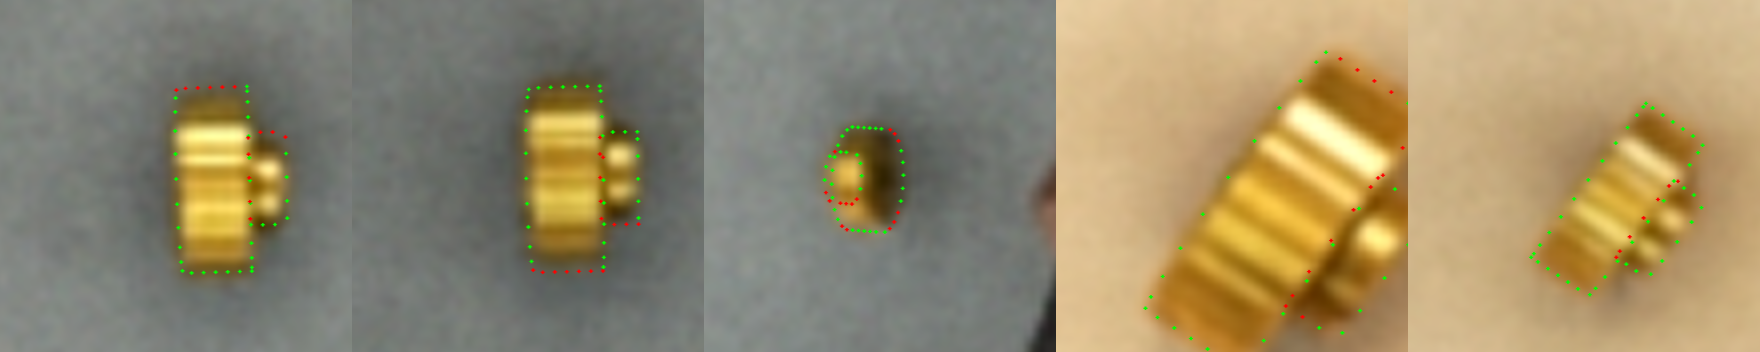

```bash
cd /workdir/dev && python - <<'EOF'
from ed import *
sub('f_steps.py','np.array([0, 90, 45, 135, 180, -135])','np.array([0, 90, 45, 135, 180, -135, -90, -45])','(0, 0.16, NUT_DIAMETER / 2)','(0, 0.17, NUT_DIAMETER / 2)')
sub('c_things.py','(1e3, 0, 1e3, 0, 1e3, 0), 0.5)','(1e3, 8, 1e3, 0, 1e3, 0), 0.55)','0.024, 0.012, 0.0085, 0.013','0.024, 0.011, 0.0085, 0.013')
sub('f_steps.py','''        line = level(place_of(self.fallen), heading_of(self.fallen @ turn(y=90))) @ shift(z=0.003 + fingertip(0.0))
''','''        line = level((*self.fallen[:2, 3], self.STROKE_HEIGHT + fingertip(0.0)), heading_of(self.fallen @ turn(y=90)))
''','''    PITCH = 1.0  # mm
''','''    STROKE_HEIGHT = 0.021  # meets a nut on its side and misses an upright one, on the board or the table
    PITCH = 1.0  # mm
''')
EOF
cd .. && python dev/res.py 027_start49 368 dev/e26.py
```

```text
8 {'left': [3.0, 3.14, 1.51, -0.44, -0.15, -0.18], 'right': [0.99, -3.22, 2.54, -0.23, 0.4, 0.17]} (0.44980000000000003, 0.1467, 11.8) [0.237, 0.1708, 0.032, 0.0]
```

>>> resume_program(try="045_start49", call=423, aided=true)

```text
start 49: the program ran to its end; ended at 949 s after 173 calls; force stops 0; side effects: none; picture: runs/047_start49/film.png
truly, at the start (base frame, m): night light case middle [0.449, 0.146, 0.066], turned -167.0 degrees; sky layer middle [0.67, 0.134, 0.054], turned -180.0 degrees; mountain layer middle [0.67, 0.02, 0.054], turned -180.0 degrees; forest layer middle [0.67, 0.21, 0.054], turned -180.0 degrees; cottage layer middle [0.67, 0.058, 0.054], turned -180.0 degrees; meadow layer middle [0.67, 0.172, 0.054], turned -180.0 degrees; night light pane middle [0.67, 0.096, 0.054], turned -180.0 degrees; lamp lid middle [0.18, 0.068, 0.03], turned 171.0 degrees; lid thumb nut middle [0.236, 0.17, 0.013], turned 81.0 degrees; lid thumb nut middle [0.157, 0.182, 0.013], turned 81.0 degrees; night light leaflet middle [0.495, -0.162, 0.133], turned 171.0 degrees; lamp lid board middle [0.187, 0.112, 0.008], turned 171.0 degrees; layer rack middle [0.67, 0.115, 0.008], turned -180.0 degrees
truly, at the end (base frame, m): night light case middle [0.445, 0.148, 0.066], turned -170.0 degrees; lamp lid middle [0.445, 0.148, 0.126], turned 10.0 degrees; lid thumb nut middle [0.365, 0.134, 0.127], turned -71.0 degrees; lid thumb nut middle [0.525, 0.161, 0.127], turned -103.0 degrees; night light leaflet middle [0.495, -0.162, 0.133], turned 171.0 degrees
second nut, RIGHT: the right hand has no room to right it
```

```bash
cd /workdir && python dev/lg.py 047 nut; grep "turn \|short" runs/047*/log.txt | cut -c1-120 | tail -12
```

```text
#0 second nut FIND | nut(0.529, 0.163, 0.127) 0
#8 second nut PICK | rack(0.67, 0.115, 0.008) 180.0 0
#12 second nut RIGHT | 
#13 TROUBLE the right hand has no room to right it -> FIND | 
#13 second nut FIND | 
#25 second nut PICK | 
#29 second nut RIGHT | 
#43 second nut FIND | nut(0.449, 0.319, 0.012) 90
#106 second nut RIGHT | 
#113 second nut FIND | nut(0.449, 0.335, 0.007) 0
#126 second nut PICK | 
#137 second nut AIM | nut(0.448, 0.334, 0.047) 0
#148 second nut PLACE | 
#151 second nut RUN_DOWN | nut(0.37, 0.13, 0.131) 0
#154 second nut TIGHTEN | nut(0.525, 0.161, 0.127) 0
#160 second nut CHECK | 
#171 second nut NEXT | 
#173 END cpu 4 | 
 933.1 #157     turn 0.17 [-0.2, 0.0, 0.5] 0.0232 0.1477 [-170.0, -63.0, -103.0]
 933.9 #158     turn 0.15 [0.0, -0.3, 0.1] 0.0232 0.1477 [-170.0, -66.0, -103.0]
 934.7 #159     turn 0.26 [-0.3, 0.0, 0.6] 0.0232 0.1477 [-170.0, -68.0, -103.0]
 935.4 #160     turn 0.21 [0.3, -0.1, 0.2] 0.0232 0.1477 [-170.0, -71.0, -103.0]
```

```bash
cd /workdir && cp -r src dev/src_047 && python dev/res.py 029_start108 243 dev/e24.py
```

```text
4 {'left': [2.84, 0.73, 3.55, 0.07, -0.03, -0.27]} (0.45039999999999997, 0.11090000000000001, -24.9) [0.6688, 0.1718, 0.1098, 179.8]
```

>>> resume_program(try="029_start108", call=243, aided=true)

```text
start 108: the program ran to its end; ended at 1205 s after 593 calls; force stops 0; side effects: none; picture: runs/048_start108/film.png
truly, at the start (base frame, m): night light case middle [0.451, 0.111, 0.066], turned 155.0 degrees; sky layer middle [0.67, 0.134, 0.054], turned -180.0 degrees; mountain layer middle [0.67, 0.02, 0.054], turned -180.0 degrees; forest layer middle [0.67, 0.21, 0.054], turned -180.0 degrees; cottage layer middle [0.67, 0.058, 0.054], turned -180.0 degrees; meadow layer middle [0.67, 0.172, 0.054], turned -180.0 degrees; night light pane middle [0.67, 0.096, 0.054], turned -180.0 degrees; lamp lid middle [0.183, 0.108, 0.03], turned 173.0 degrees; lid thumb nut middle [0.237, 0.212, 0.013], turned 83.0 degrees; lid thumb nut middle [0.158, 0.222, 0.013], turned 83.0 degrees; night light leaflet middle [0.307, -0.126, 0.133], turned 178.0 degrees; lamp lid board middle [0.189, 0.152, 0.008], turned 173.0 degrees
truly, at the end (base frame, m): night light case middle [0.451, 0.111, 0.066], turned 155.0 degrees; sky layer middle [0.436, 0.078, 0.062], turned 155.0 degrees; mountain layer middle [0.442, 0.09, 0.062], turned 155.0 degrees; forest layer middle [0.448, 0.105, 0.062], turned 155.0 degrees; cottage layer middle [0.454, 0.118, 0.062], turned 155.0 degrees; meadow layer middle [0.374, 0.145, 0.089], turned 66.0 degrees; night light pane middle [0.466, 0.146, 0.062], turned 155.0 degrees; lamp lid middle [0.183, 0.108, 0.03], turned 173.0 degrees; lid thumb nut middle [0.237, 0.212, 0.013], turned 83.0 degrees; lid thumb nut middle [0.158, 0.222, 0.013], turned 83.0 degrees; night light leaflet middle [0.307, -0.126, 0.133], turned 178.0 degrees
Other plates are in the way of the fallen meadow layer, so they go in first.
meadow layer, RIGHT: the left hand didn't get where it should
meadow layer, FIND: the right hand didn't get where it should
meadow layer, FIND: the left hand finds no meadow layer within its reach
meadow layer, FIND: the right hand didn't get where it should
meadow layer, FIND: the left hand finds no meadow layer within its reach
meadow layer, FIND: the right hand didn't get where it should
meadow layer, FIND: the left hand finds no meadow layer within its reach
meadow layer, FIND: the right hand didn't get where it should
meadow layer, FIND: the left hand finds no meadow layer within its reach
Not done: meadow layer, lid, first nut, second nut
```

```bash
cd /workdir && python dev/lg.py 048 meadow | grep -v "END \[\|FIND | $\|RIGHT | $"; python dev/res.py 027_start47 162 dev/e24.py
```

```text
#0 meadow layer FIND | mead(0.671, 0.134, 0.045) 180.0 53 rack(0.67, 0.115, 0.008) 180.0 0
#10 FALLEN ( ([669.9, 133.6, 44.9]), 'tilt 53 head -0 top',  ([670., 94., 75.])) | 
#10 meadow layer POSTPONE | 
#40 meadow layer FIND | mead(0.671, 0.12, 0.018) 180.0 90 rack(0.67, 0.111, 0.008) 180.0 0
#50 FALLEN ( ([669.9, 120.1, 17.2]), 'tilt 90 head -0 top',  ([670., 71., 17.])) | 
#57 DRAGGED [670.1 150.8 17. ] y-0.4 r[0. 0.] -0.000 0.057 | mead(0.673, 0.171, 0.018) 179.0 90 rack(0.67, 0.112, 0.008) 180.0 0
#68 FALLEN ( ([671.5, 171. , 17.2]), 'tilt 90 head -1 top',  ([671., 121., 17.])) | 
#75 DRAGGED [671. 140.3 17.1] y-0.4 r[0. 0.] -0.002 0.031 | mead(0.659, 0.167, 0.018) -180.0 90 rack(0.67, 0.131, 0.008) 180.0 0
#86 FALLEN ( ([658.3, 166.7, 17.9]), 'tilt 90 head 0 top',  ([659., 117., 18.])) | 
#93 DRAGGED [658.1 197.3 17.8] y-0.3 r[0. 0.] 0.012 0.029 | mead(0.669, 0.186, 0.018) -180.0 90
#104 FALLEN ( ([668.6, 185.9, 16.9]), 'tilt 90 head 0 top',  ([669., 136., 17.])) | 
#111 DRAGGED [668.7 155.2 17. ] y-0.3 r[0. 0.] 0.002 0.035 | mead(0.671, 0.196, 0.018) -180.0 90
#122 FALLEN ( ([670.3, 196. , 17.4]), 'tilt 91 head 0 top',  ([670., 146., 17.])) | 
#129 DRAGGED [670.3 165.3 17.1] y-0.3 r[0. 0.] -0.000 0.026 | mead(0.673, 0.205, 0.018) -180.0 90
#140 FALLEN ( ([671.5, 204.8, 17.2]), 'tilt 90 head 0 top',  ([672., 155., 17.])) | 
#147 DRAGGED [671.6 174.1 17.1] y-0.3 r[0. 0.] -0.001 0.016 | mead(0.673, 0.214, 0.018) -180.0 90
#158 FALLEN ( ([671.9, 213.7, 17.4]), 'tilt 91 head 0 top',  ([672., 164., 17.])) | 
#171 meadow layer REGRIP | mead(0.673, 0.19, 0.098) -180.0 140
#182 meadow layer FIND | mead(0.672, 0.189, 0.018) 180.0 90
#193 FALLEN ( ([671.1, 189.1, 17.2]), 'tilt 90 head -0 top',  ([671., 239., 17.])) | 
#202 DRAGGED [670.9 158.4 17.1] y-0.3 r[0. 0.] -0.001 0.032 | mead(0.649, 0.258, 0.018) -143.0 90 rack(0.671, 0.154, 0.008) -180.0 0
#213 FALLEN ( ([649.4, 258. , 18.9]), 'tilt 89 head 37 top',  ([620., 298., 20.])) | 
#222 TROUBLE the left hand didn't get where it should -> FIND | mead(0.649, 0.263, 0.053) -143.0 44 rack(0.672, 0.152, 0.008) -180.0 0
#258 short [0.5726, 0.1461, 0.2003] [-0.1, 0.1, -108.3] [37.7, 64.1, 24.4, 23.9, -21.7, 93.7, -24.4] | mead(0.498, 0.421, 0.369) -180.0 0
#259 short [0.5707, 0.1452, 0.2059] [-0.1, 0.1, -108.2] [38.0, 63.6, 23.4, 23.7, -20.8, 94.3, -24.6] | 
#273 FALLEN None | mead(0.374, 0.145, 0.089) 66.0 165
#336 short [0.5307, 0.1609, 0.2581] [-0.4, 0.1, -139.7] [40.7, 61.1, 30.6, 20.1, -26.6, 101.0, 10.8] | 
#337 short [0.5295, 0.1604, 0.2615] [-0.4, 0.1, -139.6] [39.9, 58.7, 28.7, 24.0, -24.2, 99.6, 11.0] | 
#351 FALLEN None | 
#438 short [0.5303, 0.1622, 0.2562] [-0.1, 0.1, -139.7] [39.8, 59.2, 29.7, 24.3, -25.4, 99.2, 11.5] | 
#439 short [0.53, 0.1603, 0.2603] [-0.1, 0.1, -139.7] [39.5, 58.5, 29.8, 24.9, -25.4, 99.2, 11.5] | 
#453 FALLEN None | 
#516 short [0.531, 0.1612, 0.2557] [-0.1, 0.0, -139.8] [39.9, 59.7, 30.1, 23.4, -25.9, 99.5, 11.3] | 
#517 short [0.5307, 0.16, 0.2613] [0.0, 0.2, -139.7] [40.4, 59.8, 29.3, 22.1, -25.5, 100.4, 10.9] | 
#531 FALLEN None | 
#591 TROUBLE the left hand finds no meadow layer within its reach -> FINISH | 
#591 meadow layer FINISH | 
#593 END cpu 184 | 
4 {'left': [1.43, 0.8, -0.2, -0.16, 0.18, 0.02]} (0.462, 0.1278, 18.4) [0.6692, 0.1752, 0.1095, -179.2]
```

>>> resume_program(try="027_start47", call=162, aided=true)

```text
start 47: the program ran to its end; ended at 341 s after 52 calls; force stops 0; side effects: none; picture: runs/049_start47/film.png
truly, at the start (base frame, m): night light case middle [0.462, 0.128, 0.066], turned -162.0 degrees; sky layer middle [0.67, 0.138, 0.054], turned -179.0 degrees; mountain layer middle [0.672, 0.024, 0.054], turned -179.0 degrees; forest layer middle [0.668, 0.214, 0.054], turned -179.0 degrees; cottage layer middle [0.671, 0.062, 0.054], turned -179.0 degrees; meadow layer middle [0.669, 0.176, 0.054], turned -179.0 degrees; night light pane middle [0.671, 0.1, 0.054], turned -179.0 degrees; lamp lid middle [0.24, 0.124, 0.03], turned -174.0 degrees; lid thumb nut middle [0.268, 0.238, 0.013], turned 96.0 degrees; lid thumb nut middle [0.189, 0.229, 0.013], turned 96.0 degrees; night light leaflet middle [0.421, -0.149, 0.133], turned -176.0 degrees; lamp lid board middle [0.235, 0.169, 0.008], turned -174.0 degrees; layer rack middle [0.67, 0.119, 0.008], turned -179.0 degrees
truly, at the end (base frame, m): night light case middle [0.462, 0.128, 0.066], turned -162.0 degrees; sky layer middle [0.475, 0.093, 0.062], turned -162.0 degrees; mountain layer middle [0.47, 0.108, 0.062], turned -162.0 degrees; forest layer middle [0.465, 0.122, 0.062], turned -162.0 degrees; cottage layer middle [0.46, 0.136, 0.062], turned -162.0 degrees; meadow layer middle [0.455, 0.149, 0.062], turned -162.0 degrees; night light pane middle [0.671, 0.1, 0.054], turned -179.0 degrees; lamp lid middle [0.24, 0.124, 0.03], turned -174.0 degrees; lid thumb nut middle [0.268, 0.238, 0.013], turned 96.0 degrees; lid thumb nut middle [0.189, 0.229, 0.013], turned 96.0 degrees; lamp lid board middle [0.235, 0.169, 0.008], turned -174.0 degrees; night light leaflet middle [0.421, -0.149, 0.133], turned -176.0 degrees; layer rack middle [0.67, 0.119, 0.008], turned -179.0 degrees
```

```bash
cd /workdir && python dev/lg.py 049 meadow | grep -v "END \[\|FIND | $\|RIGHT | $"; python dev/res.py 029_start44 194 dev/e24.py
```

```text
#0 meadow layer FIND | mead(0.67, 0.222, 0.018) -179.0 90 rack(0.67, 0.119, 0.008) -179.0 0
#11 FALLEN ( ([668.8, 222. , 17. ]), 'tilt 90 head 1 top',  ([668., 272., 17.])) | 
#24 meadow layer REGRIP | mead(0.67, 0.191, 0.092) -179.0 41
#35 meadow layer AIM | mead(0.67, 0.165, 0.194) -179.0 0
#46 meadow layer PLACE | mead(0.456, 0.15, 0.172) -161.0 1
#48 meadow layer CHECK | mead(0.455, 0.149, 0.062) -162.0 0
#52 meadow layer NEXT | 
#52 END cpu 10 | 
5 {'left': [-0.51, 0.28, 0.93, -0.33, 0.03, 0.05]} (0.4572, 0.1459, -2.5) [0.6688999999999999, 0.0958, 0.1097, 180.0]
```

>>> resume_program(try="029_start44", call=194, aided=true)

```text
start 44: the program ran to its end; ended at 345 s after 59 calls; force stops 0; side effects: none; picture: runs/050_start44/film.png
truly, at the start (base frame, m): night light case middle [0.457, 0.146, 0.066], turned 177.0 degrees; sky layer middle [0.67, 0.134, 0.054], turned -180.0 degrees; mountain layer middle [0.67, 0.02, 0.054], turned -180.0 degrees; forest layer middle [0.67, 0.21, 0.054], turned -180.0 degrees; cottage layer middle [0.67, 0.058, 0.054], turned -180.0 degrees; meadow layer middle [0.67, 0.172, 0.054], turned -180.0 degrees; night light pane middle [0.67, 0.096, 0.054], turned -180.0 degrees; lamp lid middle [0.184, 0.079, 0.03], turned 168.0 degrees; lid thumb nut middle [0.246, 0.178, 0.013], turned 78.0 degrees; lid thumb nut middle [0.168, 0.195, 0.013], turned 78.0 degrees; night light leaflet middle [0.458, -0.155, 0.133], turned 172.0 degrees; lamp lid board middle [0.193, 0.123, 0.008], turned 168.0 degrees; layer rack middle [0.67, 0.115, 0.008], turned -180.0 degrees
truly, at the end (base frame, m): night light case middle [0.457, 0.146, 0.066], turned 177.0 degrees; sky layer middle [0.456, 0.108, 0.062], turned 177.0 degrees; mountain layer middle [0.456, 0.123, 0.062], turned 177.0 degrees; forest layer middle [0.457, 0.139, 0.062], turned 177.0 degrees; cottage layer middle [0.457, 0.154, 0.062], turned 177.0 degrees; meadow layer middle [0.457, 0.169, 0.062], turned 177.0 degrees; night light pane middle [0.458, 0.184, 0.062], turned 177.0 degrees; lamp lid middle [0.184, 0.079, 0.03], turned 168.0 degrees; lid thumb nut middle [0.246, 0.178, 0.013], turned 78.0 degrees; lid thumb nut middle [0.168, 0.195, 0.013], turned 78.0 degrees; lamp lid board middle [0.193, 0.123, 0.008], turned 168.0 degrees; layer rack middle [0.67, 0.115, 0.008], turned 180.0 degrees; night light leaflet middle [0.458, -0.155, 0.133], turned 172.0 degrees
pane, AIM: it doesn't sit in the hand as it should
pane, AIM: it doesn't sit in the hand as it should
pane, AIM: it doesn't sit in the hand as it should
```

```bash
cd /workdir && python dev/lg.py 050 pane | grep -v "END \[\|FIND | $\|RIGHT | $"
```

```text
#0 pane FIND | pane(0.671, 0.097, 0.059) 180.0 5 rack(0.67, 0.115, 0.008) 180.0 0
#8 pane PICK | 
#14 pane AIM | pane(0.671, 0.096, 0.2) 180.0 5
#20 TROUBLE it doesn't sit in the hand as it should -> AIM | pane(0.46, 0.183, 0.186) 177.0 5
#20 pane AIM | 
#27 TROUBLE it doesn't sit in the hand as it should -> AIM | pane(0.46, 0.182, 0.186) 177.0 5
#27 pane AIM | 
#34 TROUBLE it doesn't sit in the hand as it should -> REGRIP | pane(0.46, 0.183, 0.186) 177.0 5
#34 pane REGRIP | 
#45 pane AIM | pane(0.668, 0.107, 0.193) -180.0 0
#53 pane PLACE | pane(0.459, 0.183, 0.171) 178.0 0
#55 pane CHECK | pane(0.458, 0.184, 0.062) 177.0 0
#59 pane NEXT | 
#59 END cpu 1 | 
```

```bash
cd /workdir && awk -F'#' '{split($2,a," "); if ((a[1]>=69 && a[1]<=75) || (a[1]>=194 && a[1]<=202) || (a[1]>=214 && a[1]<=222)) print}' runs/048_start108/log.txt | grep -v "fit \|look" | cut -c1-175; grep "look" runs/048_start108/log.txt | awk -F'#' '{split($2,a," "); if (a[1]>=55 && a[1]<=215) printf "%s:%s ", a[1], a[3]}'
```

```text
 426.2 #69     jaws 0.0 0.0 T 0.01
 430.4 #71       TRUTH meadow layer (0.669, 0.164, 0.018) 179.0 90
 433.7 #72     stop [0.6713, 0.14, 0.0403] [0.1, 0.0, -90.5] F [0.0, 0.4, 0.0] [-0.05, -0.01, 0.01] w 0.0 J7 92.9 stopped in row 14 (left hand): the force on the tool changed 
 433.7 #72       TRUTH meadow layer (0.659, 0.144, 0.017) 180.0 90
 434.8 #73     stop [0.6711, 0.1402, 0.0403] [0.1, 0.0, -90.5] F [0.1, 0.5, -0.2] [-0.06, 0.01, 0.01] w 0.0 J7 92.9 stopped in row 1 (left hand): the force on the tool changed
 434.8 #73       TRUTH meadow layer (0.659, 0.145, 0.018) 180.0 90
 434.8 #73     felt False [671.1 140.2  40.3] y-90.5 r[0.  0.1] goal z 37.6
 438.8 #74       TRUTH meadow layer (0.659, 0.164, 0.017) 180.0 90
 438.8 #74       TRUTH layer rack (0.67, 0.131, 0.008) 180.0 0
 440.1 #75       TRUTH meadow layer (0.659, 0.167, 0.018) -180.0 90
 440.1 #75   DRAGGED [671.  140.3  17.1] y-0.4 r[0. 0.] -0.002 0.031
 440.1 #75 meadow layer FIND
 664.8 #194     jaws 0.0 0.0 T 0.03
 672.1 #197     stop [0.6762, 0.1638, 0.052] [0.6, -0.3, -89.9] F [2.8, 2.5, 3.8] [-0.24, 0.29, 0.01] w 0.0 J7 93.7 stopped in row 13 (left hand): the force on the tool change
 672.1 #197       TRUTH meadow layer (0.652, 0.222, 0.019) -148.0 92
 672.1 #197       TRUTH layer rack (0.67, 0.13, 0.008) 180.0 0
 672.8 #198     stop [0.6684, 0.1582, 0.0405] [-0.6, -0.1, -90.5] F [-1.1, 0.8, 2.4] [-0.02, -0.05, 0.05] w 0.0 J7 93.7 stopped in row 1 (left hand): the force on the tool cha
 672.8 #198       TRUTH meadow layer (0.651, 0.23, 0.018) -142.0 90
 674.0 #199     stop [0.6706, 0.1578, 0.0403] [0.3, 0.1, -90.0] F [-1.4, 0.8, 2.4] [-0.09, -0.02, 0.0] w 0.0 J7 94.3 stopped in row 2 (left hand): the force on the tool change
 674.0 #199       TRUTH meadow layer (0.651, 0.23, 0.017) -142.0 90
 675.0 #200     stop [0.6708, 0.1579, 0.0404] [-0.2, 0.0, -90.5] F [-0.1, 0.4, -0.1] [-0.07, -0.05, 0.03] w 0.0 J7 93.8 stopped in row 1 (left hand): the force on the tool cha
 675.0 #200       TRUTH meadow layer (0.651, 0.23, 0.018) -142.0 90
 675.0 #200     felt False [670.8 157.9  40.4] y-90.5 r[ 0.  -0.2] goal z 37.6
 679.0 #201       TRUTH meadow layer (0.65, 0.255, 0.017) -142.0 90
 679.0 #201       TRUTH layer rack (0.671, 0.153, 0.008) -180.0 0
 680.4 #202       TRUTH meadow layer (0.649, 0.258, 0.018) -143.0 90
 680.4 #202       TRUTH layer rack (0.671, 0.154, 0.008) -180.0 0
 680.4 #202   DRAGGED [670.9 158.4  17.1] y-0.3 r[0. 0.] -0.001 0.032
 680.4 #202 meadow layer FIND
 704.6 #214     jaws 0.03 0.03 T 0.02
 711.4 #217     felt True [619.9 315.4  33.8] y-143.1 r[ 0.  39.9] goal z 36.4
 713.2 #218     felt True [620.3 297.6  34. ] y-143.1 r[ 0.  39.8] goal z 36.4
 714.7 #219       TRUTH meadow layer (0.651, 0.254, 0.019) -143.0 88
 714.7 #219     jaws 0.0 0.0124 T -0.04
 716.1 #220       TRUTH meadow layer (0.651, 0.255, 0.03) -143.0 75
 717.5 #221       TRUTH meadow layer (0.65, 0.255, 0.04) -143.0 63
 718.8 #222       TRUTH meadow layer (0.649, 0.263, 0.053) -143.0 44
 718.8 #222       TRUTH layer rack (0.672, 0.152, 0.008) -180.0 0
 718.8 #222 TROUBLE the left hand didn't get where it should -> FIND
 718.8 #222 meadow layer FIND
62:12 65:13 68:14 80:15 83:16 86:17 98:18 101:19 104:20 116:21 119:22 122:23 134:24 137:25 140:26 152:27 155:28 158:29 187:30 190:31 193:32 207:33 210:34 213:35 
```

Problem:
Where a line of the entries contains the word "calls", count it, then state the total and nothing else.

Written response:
4